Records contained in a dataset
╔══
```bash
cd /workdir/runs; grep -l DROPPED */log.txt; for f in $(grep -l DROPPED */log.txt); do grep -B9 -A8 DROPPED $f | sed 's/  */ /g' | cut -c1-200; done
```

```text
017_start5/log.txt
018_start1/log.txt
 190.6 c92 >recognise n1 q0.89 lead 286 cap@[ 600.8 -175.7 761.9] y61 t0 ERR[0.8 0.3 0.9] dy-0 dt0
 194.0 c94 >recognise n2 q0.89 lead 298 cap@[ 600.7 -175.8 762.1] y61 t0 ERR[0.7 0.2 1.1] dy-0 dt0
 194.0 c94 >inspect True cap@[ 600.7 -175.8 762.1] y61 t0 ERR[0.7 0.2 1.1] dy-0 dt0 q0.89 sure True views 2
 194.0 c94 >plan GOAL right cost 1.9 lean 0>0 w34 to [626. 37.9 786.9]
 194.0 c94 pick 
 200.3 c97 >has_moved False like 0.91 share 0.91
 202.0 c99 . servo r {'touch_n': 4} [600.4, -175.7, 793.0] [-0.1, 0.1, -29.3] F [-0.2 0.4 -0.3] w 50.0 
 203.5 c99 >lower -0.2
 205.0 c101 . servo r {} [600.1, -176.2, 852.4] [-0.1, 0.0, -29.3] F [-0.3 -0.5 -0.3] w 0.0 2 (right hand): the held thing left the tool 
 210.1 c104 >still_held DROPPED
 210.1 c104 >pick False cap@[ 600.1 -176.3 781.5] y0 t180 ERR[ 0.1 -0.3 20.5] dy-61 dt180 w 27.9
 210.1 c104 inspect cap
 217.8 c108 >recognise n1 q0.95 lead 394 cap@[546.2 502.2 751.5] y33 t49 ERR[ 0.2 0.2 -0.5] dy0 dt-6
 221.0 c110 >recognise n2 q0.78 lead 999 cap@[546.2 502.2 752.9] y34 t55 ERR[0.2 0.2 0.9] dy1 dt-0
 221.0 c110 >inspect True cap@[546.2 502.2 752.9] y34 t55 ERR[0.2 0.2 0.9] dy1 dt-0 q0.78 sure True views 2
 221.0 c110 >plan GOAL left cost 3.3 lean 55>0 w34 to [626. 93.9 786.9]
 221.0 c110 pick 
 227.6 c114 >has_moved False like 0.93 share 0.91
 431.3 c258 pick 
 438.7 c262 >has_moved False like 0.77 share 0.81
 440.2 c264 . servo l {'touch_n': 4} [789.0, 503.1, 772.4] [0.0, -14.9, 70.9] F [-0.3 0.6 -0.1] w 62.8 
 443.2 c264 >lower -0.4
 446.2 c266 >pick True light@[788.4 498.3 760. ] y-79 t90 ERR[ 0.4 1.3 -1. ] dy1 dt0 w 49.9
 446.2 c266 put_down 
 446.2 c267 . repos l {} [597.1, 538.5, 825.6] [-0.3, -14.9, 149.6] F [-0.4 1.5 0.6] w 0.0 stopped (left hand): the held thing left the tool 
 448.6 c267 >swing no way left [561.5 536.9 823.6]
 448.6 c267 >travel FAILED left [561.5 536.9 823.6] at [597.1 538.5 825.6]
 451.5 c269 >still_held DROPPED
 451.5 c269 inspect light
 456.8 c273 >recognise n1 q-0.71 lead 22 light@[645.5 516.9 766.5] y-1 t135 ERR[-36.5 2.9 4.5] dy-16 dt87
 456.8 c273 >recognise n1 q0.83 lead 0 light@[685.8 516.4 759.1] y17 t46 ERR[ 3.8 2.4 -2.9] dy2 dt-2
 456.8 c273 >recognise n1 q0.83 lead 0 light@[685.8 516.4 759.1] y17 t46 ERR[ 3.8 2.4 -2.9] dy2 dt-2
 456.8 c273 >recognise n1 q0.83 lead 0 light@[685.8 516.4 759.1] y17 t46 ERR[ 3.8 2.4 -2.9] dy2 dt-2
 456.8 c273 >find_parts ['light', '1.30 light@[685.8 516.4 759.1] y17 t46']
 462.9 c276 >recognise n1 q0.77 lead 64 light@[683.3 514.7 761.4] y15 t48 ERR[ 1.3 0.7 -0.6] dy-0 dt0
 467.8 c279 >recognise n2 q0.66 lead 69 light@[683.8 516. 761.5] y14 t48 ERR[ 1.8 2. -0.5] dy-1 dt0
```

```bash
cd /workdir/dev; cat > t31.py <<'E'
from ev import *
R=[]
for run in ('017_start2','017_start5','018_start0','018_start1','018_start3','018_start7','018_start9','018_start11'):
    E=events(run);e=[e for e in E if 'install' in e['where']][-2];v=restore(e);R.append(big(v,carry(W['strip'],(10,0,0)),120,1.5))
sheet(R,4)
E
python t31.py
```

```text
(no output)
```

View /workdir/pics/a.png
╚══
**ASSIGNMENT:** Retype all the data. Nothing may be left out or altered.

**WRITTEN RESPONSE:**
```bash
cd /workdir/runs; grep -l DROPPED */log.txt; for f in $(grep -l DROPPED */log.txt); do grep -B9 -A8 DROPPED $f | sed 's/  */ /g' | cut -c1-200; done
```

```text
017_start5/log.txt
018_start1/log.txt
 190.6 c92 >recognise n1 q0.89 lead 286 cap@[ 600.8 -175.7 761.9] y61 t0 ERR[0.8 0.3 0.9] dy-0 dt0
 194.0 c94 >recognise n2 q0.89 lead 298 cap@[ 600.7 -175.8 762.1] y61 t0 ERR[0.7 0.2 1.1] dy-0 dt0
 194.0 c94 >inspect True cap@[ 600.7 -175.8 762.1] y61 t0 ERR[0.7 0.2 1.1] dy-0 dt0 q0.89 sure True views 2
 194.0 c94 >plan GOAL right cost 1.9 lean 0>0 w34 to [626. 37.9 786.9]
 194.0 c94 pick 
 200.3 c97 >has_moved False like 0.91 share 0.91
 202.0 c99 . servo r {'touch_n': 4} [600.4, -175.7, 793.0] [-0.1, 0.1, -29.3] F [-0.2 0.4 -0.3] w 50.0 
 203.5 c99 >lower -0.2
 205.0 c101 . servo r {} [600.1, -176.2, 852.4] [-0.1, 0.0, -29.3] F [-0.3 -0.5 -0.3] w 0.0 2 (right hand): the held thing left the tool 
 210.1 c104 >still_held DROPPED
 210.1 c104 >pick False cap@[ 600.1 -176.3 781.5] y0 t180 ERR[ 0.1 -0.3 20.5] dy-61 dt180 w 27.9
 210.1 c104 inspect cap
 217.8 c108 >recognise n1 q0.95 lead 394 cap@[546.2 502.2 751.5] y33 t49 ERR[ 0.2 0.2 -0.5] dy0 dt-6
 221.0 c110 >recognise n2 q0.78 lead 999 cap@[546.2 502.2 752.9] y34 t55 ERR[0.2 0.2 0.9] dy1 dt-0
 221.0 c110 >inspect True cap@[546.2 502.2 752.9] y34 t55 ERR[0.2 0.2 0.9] dy1 dt-0 q0.78 sure True views 2
 221.0 c110 >plan GOAL left cost 3.3 lean 55>0 w34 to [626. 93.9 786.9]
 221.0 c110 pick 
 227.6 c114 >has_moved False like 0.93 share 0.91
 431.3 c258 pick 
 438.7 c262 >has_moved False like 0.77 share 0.81
 440.2 c264 . servo l {'touch_n': 4} [789.0, 503.1, 772.4] [0.0, -14.9, 70.9] F [-0.3 0.6 -0.1] w 62.8 
 443.2 c264 >lower -0.4
 446.2 c266 >pick True light@[788.4 498.3 760. ] y-79 t90 ERR[ 0.4 1.3 -1. ] dy1 dt0 w 49.9
 446.2 c266 put_down 
 446.2 c267 . repos l {} [597.1, 538.5, 825.6] [-0.3, -14.9, 149.6] F [-0.4 1.5 0.6] w 0.0 stopped (left hand): the held thing left the tool 
 448.6 c267 >swing no way left [561.5 536.9 823.6]
 448.6 c267 >travel FAILED left [561.5 536.9 823.6] at [597.1 538.5 825.6]
 451.5 c269 >still_held DROPPED
 451.5 c269 inspect light
 456.8 c273 >recognise n1 q-0.71 lead 22 light@[645.5 516.9 766.5] y-1 t135 ERR[-36.5 2.9 4.5] dy-16 dt87
 456.8 c273 >recognise n1 q0.83 lead 0 light@[685.8 516.4 759.1] y17 t46 ERR[ 3.8 2.4 -2.9] dy2 dt-2
 456.8 c273 >recognise n1 q0.83 lead 0 light@[685.8 516.4 759.1] y17 t46 ERR[ 3.8 2.4 -2.9] dy2 dt-2
 456.8 c273 >recognise n1 q0.83 lead 0 light@[685.8 516.4 759.1] y17 t46 ERR[ 3.8 2.4 -2.9] dy2 dt-2
 456.8 c273 >find_parts ['light', '1.30 light@[685.8 516.4 759.1] y17 t46']
 462.9 c276 >recognise n1 q0.77 lead 64 light@[683.3 514.7 761.4] y15 t48 ERR[ 1.3 0.7 -0.6] dy-0 dt0
 467.8 c279 >recognise n2 q0.66 lead 69 light@[683.8 516. 761.5] y14 t48 ERR[ 1.8 2. -0.5] dy-1 dt0
```

```bash
cd /workdir/dev; cat > t31.py <<'E'
from ev import *
R=[]
for run in ('017_start2','017_start5','018_start0','018_start1','018_start3','018_start7','018_start9','018_start11'):
    E=events(run);e=[e for e in E if 'install' in e['where']][-2];v=restore(e);R.append(big(v,carry(W['strip'],(10,0,0)),120,1.5))
sheet(R,4)
E
python t31.py
```

```text
(no output)
```

View /workdir/pics/a.png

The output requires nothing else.